Export citation and abstract BibTeX RIS

This is an open access article distributed under the terms of the Creative Commons Attribution 4.0 License (CC BY, http://creativecommons.org/licenses/by/4.0/), which permits unrestricted reuse of the work in any medium, provided the original work is properly cited.

Electrochemistry has gained significant momentum across various research sectors in recent years, from energy conversion and storage to organic synthesis and environmental analysis. Driven by advancements in experimental techniques and increasing parameters, electrochemical experiments become more intricate, often requiring combining multiple techniques (e.g., in situ experiments) while producing increasingly large datasets. Electrochemists face the challenge of deciphering complex electrochemical responses (e.g., current, potential, resistance, capacitance, etc.), understanding electrode processes, and extracting crucial parameters that govern electrochemical behaviors. To conduct such studies, one must analyze multidimensional datasets, develop customized analysis procedures, simulate and verify theoretical models, and synchronize multiple instruments with potentiostats.

The need for standardized and robust data analysis tools and methodologies has become paramount. In response to this growing demand, advanced data analysis techniques, such as statistical analysis, machine learning, and computational modeling, have become indispensable. 13 Learning and applying modern toolkits that integrate these analytical approaches can arm electrochemists with the ability to standardize data analysis, unravel the complexities of electrochemical systems, facilitate groundbreaking discoveries, and push the boundaries of electrochemical research.

Python, an open-source, general-purpose programming language, is one of the best platforms for scientific computation due to its ease of use, readability, and vast collection of scientific modules and libraries. 4 It was conceived in the late 1980s by Guido van Rossum with the intention of creating a language that prioritized code readability and expressiveness, enabling programmers to achieve more with fewer lines of code compared to languages like C++ or Java. Since its first release as Python 1.0 in 1994, Python has evolved continuously, with the current version at the time of writing being Python 3.11. Following its release and regular updates, Python has been gaining popularity in the scientific and engineering communities due to its advantages over traditional tools, primarily commercial software (free vs paid; open-source vs close-source). Moreover, its affordability and accessibility lead to widespread adoption in university education across various disciplines, equipping the younger chemists with basic programming skills. 5,6 Yet, despite its popularity and the vast and free availability of many scripts/modules/packages contributed by electrochemical groups worldwide, the power of Python as an all-in-one electrochemical toolset for data analysis and problem-solving still needs to be discovered by many researchers.

In this short review, we outline the general concepts and workflow related to using Python as a toolset for electrochemical research, from its advantages to the code structure and the electrochemical resources, aiming to provide an introduction to beginners who are new to programming.

Why use Python for Electrochemical Analysis?

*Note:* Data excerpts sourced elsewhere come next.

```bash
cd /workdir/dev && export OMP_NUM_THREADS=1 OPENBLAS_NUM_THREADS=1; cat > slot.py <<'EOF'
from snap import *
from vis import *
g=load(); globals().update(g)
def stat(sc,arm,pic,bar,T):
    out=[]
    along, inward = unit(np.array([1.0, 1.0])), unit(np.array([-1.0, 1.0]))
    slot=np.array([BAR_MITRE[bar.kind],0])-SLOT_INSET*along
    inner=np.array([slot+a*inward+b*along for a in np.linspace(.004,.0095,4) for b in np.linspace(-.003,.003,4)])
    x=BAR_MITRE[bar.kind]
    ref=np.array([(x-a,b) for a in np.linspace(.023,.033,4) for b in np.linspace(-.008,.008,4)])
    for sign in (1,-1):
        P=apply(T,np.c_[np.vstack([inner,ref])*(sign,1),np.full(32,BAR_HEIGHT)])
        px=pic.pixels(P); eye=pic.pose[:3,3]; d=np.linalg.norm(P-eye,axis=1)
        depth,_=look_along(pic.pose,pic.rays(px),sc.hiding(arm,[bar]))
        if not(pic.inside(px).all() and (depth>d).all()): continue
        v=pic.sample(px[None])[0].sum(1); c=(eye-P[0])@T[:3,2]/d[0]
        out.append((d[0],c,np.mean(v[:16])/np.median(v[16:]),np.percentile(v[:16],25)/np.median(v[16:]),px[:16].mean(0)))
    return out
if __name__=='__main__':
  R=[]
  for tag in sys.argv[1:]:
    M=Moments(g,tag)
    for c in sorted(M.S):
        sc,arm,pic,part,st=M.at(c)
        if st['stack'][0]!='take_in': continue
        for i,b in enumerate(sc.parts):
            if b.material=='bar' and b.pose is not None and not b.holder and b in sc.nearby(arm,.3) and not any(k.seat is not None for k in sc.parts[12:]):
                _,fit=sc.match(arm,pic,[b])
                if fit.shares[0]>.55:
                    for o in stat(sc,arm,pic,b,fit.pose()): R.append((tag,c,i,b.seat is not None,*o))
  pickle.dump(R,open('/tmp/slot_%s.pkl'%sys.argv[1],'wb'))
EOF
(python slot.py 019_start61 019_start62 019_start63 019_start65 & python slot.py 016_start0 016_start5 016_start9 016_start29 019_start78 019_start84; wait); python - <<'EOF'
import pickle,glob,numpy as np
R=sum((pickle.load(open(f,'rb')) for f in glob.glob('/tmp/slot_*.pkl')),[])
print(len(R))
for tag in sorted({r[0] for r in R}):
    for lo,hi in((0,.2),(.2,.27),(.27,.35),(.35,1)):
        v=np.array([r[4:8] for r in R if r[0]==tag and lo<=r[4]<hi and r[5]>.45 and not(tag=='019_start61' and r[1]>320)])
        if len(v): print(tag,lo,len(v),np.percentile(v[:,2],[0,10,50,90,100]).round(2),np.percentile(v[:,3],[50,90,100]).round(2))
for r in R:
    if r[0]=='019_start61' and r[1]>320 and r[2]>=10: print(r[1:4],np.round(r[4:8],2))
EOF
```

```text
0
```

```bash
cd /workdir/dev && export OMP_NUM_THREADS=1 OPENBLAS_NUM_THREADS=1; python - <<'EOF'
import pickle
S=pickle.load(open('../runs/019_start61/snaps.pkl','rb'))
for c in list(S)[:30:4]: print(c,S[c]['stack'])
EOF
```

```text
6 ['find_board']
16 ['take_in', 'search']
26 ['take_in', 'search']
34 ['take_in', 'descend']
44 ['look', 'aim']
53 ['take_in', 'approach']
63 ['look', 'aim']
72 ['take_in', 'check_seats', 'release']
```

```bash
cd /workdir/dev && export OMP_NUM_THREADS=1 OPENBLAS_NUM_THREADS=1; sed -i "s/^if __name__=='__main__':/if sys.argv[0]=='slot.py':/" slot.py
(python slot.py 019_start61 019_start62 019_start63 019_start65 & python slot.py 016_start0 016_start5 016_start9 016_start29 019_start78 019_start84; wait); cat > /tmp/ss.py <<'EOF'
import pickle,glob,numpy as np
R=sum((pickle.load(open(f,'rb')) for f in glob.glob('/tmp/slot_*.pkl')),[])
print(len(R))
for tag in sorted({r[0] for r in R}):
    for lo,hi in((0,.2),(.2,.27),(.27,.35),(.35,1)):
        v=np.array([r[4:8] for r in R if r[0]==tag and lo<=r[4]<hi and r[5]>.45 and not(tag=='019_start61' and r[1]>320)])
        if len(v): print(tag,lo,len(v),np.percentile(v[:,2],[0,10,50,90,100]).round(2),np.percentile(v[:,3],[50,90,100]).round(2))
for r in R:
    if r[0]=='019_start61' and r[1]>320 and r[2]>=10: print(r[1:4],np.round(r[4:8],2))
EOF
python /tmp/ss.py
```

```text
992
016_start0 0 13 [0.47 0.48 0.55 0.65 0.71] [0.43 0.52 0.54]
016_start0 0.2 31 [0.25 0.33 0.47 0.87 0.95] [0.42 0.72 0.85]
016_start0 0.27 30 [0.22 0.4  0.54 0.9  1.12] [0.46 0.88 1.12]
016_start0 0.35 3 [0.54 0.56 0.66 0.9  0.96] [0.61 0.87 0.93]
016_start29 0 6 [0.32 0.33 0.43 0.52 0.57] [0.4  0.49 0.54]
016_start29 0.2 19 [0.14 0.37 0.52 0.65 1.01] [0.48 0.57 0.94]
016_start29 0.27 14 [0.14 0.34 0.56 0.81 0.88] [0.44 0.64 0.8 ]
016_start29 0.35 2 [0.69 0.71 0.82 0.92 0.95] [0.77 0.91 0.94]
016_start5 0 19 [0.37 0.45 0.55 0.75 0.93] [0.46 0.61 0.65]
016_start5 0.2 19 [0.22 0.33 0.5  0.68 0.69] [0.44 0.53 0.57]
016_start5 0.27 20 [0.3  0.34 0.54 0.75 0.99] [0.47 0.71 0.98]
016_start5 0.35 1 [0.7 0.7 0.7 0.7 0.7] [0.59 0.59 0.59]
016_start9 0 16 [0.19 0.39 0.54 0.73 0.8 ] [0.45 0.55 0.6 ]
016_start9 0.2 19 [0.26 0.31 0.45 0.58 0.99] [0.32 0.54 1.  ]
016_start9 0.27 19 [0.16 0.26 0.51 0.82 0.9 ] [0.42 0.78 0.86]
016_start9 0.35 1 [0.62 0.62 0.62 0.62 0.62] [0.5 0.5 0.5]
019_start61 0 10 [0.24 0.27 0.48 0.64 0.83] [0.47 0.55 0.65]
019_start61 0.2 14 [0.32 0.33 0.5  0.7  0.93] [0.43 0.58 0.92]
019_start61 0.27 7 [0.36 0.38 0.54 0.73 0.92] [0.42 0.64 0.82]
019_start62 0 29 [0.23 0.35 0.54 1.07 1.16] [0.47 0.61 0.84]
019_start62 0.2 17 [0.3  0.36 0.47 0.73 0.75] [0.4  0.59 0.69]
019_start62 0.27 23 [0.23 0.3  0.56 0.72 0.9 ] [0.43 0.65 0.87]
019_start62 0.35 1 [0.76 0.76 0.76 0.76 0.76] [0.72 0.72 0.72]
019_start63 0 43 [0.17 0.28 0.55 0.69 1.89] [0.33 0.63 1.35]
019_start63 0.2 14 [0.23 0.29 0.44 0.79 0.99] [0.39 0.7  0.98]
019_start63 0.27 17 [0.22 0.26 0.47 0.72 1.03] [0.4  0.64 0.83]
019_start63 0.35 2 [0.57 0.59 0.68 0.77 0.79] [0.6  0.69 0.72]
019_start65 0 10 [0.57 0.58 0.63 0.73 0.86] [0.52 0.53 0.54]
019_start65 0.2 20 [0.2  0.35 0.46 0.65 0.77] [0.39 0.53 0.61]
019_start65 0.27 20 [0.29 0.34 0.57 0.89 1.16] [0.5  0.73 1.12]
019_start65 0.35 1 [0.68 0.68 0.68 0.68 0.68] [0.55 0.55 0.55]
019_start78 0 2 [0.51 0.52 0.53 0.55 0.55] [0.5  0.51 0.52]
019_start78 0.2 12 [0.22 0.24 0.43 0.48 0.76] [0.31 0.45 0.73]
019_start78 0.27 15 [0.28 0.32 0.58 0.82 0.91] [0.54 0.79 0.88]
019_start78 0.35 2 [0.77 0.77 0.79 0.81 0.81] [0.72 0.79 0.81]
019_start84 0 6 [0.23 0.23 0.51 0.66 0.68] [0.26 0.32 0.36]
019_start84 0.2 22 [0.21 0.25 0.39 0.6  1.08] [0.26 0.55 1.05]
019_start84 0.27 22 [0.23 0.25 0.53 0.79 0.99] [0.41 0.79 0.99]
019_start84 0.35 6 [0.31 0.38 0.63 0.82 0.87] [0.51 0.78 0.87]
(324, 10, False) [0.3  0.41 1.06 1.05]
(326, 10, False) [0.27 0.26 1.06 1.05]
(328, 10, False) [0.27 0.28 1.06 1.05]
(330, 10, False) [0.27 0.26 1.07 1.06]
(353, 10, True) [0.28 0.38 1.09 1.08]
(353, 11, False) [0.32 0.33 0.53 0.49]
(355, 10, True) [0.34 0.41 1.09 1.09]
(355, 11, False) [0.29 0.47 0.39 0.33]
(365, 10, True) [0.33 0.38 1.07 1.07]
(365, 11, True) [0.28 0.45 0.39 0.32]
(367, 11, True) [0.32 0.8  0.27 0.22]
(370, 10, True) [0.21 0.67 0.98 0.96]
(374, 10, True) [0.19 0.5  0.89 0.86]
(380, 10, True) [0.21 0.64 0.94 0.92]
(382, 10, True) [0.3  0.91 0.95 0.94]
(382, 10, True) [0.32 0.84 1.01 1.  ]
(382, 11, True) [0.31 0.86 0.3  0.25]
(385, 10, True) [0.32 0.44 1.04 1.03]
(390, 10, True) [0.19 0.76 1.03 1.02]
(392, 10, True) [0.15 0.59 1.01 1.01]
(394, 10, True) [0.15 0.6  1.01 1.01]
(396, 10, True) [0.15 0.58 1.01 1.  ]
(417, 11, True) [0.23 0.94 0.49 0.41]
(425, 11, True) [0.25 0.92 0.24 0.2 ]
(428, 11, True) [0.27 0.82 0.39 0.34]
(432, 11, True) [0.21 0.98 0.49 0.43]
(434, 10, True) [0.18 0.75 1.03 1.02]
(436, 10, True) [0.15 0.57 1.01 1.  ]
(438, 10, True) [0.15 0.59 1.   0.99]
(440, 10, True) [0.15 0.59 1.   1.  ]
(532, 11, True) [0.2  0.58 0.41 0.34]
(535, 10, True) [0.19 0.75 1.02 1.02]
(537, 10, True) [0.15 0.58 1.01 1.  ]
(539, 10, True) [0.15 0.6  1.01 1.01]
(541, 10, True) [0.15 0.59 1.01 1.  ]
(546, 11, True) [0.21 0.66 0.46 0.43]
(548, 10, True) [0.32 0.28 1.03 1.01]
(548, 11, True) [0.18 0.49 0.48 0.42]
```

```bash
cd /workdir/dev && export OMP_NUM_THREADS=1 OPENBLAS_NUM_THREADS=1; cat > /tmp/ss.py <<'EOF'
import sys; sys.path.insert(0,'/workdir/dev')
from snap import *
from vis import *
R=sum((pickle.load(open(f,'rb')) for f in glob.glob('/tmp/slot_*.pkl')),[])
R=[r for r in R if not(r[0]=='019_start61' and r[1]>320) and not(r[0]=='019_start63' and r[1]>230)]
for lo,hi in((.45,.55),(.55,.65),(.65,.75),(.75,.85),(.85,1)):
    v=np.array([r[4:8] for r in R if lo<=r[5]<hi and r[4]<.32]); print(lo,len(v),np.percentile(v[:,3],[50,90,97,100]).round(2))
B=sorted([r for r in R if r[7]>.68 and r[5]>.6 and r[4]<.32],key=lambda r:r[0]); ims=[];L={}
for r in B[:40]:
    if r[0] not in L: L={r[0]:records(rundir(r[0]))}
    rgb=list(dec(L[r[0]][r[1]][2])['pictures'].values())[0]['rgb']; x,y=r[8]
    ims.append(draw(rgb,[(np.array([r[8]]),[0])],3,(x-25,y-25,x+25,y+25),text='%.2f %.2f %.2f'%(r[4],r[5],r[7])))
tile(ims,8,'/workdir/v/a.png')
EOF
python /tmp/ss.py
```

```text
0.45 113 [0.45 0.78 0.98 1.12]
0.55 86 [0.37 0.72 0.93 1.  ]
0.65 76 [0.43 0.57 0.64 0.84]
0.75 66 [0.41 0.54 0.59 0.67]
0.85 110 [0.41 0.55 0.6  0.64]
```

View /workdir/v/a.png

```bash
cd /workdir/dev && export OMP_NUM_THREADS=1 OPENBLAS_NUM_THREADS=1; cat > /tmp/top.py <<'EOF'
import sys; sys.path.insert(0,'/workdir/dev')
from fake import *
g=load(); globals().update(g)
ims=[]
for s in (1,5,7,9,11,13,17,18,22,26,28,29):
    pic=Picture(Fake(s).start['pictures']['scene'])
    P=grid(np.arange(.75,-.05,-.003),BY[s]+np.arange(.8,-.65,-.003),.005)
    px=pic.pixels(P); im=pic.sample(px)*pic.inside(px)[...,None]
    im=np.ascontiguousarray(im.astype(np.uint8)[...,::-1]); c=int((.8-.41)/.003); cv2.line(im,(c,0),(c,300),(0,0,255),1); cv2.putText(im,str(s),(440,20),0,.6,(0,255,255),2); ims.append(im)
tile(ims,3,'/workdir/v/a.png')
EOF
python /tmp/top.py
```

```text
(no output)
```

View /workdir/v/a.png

The most significant advantage of Python is code simplicity and readability, meaning it can be accessed and understood by researchers without a background in computer science. One can embrace programming readily after training for a few hours, unlike other languages like C++ or Java. Its syntax is designed to be readable and straightforward, simplifying code development, comprehension, and maintenance. Python's object-oriented nature allows researchers to organize their codes around data and their interactions while providing flexibility in variable typing. It supports multiple programming paradigms, including functional, procedural, and object-oriented styles. The ability to execute code line-by-line facilitates efficient debugging and interactive data analysis. 7

The second advantage of Python is its rich ecosystem and active community. Apart from the essential functions, the extensive standard library of Python further enriches its capabilities, offering modules for file input/output (I/O), system calls, internet protocols, and graphical user interfaces. Researchers can leverage Python's scientific libraries (i.e., Python packages), such as "NumPy" for numerical operations, "SciPy" for scientific computing, "Matplotlib" for plotting, and "Pandas" for data analysis, to tackle the diverse computational tasks encountered in research. Moreover, users can easily develop and share their scripts in the community to provide more specific functionalities.

The advantages of Python extend beyond its accessibility and library ecosystem. As an open-source language, Python is freely available and continuously improved by a global community of developers, making it more affordable, flexible, and up-to-date than many commercial software packages.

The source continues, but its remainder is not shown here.